ナグルファルに捧ぐ花 / 19



 「この国の──いえ、この世界の為に戦う手伝いが出来るならば、それは何よりも喜ばしい事です」
 「我々はあの戦いの時、真選組や皆さんに護られて生き延びる事が出来ました。だから、今度は我々が真選組の使命と、市民の命を護りたいのです」
 
 そう、少し興奮気味の上擦った声で語る若者たちを土方は、眩しいな、と思った。若さ故のひたむきさ、或いはそれは無鉄砲さと呼べるものであったのかも知れない。
 そうであったとしても、任務を使命として向かってくれるのであればそれも構うまいと思った。どの途彼らの役割は後方支援が殆どだ。前線で刀を振るう者らと違い、直接的な危険は殆ど無い。

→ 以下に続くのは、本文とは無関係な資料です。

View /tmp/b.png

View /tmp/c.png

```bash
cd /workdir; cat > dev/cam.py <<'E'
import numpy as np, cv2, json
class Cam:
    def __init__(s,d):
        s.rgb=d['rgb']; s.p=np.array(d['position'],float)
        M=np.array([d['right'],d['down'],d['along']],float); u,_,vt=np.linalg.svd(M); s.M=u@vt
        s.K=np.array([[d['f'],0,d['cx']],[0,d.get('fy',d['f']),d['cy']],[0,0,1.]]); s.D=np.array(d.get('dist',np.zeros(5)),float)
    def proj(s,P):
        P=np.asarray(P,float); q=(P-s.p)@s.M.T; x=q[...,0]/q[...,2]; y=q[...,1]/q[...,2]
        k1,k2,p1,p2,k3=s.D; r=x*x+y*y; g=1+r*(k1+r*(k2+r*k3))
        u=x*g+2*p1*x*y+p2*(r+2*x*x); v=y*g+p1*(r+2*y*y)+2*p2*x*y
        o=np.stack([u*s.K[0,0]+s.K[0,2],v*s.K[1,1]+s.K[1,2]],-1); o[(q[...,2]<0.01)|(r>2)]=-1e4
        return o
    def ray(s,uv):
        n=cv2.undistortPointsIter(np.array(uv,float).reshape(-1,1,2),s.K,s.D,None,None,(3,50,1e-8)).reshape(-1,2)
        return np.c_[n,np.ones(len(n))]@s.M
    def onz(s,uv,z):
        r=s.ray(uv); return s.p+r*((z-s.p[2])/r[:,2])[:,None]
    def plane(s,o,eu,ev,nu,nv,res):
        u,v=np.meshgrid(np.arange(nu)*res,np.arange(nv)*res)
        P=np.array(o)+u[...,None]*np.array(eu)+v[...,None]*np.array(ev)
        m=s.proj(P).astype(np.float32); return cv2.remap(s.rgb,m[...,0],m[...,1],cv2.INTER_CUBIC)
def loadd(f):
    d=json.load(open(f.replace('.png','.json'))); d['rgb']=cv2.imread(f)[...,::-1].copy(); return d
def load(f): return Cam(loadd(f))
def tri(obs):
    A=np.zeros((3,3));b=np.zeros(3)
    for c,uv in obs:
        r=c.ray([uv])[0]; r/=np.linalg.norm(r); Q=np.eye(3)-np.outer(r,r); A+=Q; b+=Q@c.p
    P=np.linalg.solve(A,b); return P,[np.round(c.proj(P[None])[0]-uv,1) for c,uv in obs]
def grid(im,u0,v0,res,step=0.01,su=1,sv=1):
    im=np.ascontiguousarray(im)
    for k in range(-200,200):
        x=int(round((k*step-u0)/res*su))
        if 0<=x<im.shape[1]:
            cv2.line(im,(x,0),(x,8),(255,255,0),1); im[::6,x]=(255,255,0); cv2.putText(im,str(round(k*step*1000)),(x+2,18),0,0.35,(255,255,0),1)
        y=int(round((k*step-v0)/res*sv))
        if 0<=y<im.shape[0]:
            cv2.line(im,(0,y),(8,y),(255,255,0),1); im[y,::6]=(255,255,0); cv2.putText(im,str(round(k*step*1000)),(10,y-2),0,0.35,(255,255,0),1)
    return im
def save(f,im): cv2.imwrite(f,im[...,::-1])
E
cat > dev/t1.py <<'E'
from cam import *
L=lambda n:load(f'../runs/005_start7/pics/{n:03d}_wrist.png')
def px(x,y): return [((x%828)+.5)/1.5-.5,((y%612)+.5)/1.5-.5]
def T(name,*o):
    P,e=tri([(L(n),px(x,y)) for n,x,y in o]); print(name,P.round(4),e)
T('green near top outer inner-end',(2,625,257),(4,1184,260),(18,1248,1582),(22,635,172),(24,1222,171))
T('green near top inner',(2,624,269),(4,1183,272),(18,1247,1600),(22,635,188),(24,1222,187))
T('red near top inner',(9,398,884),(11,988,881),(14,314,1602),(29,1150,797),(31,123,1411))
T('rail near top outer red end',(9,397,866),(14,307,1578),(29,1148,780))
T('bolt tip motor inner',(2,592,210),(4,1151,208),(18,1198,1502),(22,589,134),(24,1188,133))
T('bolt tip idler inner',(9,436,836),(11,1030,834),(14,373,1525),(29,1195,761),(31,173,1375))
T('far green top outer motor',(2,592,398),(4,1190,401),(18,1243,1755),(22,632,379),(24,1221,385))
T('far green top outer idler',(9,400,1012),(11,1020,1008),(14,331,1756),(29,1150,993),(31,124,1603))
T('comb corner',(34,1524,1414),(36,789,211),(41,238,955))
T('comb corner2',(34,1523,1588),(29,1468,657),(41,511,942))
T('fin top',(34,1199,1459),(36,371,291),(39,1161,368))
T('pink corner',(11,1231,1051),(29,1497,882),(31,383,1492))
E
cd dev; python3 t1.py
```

 況してや、あの一件以来世界はすっかりと平和になり、江戸も順調に復興の兆しを見せている。平和に向けて歩む未来を盤石のものとする事こそが、これからの彼らの役目となっていくのだ。
 
 ──英雄として、
 
 ──奉られ、
 
 ──讃えられ、
 
 ──望まれなければならない。
 
 そうでなければ、我らは何の為に命を奪われたのか。
 
 
 
 「──?!」
 弾かれた様に、土方は伸ばした指をその場から退けた。火傷でもした様に指先がちりちりと熱い。思わず見遣るが、指には火傷どころか擦り傷ひとつありはしない。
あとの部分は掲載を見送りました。